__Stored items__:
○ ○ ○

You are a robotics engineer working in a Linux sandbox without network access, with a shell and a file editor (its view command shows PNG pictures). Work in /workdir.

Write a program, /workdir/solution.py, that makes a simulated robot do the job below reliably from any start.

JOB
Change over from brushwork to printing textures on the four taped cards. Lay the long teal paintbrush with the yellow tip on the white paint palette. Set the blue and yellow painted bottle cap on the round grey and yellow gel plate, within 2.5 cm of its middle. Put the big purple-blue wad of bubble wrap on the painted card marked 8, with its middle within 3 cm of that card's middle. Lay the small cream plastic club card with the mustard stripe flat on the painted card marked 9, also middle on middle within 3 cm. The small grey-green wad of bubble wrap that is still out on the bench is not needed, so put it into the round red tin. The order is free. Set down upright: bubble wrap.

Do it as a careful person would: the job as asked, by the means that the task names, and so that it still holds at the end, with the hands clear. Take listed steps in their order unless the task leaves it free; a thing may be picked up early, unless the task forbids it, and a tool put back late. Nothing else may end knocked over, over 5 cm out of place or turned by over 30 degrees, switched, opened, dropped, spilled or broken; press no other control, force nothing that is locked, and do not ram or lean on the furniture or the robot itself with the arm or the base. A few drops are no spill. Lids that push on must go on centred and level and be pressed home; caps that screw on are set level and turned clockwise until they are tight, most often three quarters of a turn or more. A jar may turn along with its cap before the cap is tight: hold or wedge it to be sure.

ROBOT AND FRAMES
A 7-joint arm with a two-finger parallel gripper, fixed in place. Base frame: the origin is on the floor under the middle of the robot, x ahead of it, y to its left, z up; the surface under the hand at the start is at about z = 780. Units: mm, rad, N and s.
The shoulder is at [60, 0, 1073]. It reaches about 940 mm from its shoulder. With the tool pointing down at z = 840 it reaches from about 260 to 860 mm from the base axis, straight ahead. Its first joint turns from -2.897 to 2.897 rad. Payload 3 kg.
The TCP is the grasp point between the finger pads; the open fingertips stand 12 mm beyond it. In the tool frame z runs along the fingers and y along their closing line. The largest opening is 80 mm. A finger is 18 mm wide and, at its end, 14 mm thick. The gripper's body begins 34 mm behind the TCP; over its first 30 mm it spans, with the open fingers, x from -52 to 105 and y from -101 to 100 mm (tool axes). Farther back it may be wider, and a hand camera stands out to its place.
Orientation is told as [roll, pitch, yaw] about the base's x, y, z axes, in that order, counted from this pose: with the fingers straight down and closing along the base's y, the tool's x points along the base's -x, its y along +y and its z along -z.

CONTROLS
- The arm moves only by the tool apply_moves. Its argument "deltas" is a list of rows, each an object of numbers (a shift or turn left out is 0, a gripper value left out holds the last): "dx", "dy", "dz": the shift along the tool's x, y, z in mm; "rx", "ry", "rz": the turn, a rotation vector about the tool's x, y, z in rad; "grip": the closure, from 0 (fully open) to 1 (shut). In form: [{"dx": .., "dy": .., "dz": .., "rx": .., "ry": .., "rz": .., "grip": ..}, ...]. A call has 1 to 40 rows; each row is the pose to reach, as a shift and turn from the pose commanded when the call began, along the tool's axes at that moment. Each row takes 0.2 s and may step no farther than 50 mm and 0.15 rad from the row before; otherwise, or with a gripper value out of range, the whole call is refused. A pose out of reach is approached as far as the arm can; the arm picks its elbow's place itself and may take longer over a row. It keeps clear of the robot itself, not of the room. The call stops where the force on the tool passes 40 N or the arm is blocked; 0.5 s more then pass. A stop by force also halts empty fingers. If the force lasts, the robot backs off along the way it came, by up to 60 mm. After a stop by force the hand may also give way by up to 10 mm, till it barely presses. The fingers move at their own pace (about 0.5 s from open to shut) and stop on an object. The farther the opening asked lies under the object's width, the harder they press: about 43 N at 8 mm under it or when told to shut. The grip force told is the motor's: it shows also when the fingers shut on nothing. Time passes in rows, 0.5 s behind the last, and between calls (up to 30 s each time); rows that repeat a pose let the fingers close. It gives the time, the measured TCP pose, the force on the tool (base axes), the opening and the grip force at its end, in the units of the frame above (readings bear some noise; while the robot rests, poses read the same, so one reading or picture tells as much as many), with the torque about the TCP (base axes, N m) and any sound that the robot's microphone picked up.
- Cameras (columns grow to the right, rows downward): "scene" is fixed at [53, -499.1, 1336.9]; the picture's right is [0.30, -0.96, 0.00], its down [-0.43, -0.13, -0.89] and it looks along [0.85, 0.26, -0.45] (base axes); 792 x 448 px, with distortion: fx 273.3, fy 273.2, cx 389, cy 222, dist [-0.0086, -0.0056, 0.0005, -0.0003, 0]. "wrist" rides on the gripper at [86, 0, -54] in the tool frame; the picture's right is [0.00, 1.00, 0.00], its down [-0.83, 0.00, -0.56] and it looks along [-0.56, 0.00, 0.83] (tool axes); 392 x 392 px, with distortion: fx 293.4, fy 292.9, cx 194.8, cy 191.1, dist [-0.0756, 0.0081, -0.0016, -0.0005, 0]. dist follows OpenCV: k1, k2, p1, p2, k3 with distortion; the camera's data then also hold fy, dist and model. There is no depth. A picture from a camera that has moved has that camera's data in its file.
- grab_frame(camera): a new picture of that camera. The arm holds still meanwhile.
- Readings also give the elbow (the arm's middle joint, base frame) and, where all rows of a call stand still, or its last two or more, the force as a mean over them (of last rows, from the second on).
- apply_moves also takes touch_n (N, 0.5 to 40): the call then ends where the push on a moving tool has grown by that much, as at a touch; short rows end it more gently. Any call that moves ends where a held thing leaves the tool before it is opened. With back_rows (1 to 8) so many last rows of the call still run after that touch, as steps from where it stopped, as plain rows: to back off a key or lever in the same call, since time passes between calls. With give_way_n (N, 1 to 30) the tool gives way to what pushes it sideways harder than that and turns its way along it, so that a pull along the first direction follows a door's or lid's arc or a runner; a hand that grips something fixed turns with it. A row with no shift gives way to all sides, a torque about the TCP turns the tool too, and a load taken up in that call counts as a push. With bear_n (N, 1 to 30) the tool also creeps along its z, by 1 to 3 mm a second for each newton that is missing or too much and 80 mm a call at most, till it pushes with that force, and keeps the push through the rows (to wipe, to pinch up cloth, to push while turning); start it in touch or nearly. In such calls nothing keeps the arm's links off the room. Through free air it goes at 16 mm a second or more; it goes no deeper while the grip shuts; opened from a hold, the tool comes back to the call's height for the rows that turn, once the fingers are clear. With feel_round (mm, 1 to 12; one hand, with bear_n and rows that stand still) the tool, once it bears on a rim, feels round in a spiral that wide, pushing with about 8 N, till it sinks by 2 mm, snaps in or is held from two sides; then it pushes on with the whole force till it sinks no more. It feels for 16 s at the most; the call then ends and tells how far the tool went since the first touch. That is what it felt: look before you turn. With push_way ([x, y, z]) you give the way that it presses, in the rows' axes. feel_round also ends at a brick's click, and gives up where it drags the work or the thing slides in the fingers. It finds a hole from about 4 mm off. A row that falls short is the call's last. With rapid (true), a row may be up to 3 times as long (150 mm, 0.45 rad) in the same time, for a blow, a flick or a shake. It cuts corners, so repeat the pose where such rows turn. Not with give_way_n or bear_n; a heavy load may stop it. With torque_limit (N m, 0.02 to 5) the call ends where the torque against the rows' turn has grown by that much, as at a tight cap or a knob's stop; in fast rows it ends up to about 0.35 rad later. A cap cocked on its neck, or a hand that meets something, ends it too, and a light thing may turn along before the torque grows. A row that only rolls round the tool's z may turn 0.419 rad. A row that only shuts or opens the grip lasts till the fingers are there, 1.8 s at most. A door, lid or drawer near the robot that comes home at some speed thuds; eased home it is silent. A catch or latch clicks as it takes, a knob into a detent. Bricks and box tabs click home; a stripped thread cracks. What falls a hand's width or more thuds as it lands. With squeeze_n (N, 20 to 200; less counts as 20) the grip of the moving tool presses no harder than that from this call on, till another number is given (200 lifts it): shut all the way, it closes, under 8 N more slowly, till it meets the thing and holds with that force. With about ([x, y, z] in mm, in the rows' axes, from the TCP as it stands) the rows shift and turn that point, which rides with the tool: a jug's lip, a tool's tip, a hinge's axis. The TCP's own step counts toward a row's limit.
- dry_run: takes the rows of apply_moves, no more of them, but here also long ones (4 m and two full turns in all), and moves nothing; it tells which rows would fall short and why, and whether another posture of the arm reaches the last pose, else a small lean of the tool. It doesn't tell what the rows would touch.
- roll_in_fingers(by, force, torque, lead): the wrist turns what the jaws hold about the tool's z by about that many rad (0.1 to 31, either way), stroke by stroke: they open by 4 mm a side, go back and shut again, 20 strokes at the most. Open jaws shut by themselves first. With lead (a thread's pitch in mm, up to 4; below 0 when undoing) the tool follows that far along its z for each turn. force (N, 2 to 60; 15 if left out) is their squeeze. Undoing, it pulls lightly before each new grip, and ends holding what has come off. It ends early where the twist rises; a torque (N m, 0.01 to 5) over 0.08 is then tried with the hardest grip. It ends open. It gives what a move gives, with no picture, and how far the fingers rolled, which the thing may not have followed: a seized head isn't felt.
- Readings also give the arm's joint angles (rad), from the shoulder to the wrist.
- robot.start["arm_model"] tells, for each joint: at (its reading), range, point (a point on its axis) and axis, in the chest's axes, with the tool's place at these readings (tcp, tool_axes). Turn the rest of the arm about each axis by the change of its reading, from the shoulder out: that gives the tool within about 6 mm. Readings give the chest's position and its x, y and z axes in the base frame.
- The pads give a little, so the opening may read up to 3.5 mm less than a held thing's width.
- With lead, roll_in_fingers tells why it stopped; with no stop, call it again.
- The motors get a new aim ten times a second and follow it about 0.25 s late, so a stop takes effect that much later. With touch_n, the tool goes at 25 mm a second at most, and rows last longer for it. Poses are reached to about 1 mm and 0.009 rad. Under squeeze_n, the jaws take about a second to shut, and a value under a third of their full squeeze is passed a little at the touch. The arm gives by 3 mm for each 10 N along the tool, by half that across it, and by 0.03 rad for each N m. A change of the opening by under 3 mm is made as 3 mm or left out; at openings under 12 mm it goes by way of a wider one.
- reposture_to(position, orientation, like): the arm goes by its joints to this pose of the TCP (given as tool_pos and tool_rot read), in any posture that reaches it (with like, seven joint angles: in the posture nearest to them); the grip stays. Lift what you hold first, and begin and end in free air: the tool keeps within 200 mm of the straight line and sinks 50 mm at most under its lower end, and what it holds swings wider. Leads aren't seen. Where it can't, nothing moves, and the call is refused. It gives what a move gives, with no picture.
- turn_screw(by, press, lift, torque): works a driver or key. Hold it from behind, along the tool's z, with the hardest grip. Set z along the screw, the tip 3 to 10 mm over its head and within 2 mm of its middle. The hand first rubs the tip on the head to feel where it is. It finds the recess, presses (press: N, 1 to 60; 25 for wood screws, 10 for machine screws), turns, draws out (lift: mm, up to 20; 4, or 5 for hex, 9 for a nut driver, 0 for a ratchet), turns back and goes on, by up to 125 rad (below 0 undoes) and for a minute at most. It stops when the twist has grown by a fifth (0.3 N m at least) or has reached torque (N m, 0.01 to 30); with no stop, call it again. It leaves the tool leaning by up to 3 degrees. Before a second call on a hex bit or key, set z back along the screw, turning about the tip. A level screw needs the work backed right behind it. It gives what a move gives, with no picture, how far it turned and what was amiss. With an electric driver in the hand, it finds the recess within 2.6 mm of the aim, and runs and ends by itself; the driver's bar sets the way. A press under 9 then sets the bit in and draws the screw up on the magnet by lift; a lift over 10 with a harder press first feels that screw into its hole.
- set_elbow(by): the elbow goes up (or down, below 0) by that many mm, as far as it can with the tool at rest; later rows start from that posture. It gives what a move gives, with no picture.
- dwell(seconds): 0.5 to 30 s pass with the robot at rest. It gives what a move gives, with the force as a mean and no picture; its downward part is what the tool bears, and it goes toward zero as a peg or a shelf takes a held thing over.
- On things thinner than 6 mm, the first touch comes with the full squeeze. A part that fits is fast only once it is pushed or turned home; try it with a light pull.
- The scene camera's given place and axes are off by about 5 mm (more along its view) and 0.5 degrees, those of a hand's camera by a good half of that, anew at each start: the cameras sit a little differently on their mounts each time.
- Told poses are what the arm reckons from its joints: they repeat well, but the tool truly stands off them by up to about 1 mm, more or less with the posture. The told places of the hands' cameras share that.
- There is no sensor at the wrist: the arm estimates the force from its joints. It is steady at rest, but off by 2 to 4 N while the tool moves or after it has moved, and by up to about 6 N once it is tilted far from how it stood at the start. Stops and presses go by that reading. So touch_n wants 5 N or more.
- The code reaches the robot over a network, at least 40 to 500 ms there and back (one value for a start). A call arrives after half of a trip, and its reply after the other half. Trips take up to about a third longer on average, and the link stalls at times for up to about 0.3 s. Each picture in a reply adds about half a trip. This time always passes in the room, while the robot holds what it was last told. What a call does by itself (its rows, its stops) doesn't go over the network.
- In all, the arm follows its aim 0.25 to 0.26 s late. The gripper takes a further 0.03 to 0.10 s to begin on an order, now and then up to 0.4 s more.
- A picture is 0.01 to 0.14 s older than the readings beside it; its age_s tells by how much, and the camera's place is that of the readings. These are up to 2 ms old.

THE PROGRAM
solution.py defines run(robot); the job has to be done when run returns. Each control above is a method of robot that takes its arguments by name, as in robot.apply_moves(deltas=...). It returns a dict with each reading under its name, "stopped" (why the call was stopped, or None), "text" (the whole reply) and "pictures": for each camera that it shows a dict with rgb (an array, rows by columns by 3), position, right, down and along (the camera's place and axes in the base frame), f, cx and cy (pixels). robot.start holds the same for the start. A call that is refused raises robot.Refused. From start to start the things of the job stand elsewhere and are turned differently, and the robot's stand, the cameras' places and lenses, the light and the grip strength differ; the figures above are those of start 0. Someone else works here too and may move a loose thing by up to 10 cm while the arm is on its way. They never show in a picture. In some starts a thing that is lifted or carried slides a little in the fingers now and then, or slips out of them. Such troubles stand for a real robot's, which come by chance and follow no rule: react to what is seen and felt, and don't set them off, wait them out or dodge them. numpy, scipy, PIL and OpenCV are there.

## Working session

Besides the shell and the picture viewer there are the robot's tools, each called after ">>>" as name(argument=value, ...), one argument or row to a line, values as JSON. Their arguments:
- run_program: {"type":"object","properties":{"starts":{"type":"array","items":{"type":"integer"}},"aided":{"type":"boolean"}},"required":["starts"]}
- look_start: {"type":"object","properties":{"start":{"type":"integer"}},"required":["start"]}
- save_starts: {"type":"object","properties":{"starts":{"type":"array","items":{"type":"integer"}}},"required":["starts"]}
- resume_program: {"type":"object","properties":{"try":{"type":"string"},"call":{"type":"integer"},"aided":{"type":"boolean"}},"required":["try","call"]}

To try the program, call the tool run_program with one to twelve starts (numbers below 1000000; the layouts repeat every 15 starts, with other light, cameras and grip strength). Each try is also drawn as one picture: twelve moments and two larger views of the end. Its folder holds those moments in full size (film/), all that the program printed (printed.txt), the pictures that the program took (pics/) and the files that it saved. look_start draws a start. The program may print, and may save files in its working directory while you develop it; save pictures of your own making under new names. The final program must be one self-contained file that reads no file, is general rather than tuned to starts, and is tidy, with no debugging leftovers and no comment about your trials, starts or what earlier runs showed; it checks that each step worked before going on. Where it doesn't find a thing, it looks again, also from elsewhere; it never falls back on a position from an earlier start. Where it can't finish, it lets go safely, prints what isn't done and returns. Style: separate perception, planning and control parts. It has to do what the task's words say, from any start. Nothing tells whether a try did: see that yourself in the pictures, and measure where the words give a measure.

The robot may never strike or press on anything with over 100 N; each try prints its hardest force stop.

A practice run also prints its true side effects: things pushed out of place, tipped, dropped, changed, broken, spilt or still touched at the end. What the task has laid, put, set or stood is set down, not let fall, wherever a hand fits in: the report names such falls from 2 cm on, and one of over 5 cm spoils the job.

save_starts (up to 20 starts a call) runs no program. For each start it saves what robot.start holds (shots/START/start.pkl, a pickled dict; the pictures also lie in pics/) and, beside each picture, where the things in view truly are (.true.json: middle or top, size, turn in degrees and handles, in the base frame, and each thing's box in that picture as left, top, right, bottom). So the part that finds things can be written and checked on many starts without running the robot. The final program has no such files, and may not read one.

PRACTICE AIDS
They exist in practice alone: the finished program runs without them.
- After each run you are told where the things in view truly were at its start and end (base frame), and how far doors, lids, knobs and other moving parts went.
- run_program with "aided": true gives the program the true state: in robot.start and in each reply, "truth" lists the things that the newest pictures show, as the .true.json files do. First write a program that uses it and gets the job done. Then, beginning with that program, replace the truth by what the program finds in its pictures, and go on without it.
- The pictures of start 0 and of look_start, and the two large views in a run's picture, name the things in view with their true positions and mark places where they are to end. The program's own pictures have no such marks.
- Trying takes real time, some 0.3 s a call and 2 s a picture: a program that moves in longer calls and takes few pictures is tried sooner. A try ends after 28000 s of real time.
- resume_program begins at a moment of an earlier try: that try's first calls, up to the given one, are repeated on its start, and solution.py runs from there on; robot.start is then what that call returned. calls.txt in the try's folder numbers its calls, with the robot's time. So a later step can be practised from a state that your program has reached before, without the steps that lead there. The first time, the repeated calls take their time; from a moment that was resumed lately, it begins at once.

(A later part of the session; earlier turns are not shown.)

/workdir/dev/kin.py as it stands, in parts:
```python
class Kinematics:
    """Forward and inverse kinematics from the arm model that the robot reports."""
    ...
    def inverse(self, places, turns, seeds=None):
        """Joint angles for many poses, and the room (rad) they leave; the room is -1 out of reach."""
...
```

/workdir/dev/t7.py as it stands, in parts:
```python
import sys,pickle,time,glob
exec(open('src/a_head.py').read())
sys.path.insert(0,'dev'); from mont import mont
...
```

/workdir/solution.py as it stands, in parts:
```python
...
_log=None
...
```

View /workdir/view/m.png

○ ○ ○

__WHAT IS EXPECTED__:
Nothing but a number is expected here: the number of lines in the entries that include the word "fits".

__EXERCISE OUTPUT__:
2